To stay in the UK as a refugee you must be unable to live safely in any part of your own country because you fear persecution there.
‘Any part?’ I say. ‘Will you send us back to a different part?’
She frowns, pulling at a strand of her hair, and her lips tighten as if she has eaten something horrible.
‘What you need to do now,’ she says, ‘is get your story straight. Think about what you’re going to say to the immigration officer. Make sure it’s all clear and coherent and as straightforward as possible.’
‘But will you send us back to Turkey or Greece? What does persecution mean to you?’ I say this louder than I meant to and my arm begins to throb. I rub the thick line of tight flesh and red tissue, remembering the edge of the knife, and Lucy Fisher’s face is blurred, my hands are shaking. I undo the top button of my shirt. I try to keep my hands still.
‘Is it hot in here?’ I say.
She says something I cannot hear, I see only that her lips are moving. She is standing up now, and I can feel Afra shifting in her seat beside me. There is the sound of running water. A rushing river. But I see a sparkle, like the edge of a very sharp knife.
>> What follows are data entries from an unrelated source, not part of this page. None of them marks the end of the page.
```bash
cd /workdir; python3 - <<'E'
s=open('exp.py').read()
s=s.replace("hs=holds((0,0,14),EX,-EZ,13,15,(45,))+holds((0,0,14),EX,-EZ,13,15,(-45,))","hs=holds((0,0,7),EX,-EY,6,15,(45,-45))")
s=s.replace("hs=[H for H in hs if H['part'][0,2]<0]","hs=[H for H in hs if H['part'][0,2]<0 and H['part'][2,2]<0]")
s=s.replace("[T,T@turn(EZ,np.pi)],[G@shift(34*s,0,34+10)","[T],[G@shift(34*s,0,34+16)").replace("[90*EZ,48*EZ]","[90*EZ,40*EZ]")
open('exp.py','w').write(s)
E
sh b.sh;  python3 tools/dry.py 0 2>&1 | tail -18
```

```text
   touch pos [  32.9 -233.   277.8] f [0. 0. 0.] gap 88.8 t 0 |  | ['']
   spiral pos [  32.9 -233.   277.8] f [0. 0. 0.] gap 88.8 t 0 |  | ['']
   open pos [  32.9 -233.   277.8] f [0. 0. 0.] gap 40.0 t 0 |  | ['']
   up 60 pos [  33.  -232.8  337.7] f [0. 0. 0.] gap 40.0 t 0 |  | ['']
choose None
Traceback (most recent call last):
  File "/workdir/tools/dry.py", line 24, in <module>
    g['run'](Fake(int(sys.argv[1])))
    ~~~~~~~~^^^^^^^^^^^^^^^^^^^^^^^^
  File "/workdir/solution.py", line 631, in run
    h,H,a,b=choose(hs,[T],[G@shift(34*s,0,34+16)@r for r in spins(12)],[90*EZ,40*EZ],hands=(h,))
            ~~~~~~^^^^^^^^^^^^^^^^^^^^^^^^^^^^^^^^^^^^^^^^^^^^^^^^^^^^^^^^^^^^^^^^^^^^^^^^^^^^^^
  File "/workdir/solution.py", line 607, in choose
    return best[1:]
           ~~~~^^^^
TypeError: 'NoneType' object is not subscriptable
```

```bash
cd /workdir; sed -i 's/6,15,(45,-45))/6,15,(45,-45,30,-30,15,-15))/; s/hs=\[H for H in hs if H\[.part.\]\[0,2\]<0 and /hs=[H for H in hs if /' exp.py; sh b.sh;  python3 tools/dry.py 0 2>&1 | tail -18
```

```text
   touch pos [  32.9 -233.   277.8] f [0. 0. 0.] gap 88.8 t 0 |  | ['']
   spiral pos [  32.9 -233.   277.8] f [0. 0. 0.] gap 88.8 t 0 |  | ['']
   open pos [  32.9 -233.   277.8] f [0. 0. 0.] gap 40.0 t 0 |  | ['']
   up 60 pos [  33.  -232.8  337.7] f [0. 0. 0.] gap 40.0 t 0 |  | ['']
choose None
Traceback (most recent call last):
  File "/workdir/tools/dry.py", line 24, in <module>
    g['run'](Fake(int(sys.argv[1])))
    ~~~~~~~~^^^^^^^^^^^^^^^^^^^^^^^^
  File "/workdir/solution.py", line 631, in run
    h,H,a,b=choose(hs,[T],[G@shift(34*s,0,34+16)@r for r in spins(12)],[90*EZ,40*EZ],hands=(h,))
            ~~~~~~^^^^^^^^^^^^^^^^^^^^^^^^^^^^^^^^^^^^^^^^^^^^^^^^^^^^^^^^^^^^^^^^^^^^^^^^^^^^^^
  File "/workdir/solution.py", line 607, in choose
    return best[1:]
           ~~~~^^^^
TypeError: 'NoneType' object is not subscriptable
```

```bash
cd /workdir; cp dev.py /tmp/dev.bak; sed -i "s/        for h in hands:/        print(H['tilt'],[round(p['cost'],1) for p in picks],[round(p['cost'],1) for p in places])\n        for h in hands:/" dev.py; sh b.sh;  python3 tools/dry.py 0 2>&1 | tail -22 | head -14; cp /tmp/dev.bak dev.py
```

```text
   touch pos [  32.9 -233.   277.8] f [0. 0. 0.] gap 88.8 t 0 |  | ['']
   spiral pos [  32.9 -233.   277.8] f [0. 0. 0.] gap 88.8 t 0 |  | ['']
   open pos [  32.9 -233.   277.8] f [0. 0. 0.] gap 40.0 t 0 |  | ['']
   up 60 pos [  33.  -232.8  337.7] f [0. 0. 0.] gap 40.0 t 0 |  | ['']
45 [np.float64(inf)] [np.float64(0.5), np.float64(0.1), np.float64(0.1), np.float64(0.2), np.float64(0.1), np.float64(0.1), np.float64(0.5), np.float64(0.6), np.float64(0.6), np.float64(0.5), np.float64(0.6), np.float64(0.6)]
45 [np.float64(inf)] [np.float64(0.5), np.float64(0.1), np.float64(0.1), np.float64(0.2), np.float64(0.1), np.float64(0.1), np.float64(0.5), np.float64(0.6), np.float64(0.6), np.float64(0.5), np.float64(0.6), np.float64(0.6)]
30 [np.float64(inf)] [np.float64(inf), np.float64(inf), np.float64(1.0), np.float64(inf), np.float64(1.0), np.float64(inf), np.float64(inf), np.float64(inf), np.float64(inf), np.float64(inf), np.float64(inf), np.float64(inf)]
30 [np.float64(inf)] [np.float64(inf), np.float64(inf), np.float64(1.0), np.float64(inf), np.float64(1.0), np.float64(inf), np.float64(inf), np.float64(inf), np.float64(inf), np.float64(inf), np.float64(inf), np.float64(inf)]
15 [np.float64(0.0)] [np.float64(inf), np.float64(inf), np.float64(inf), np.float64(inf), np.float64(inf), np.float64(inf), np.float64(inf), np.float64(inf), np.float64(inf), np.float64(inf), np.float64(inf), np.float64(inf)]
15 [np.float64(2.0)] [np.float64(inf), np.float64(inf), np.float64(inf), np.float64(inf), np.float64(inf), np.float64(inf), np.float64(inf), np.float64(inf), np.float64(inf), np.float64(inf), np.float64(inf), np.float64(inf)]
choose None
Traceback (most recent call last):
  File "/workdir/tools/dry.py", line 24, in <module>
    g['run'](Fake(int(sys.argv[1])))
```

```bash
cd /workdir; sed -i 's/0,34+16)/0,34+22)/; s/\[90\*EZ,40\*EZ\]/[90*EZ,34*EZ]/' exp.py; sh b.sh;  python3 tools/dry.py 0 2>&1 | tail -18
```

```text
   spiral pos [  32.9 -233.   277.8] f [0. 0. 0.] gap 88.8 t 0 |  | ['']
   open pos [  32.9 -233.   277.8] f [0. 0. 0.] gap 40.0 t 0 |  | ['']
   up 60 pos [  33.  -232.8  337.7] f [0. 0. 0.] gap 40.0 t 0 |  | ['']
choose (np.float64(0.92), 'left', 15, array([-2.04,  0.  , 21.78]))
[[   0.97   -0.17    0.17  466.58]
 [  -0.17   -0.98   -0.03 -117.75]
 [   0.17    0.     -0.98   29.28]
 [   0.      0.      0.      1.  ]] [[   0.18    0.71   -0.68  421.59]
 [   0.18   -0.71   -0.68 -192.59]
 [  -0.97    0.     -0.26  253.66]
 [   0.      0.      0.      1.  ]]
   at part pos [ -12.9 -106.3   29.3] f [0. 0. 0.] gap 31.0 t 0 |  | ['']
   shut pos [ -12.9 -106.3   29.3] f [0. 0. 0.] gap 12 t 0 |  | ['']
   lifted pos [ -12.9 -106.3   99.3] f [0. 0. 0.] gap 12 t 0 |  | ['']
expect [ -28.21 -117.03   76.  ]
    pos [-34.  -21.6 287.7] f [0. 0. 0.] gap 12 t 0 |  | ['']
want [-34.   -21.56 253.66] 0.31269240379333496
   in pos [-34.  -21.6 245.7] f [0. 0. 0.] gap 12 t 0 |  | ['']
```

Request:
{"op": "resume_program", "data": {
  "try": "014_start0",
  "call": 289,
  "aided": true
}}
Lucy Fisher’s hand turning the handle of the tap, walking towards me, placing the glass in my hands and lifting it up to my face as if I am a child. I drink the water, all of it, and she sits down. I can see her clearly now and she looks frightened. Afra places her hand on my leg.
The sky cracks. It is raining. Torrential rain. Worse even than Leros where the land was saturated with rain and sea. I realise that she’s spoken, I hear her voice through the rain, I hear the word enemy, and she stares at me, frowning, and her white face looks flushed.
‘Excuse me?’ I say.
‘I said we’re here to help you as much as we can.’
‘I heard the word enemy,’ I say.
She thrusts her shoulders back and purses her lips, she glances again at Afra, and in the spark of anger that fires up her face and eyes, I see what the Moroccan man was talking about. But it’s not me she’s angry with; she can’t really see me.
‘All I said was that I’m not your enemy.’ Her voice is apologetic now, she shouldn’t have said that, it slipped out, there is pressure on her, I can see it in the way she tugs at that strand of hair. But the words ring out still in the room, even as she packs her things together, even as she speaks to Afra, who now nods her head very slightly at her, if only to acknowledge her presence.
‘I hope you are OK, Mr Ibrahim,’ she says as she leaves.
I wish I knew who my enemy was.
Later, I step out into the concrete garden and sit on the chair beneath the tree. I remember the humming of the bees, the sound of peace, I can almost smell the honey, lemon blossoms and aniseed, but this is suddenly replaced by the hollow smell of ash.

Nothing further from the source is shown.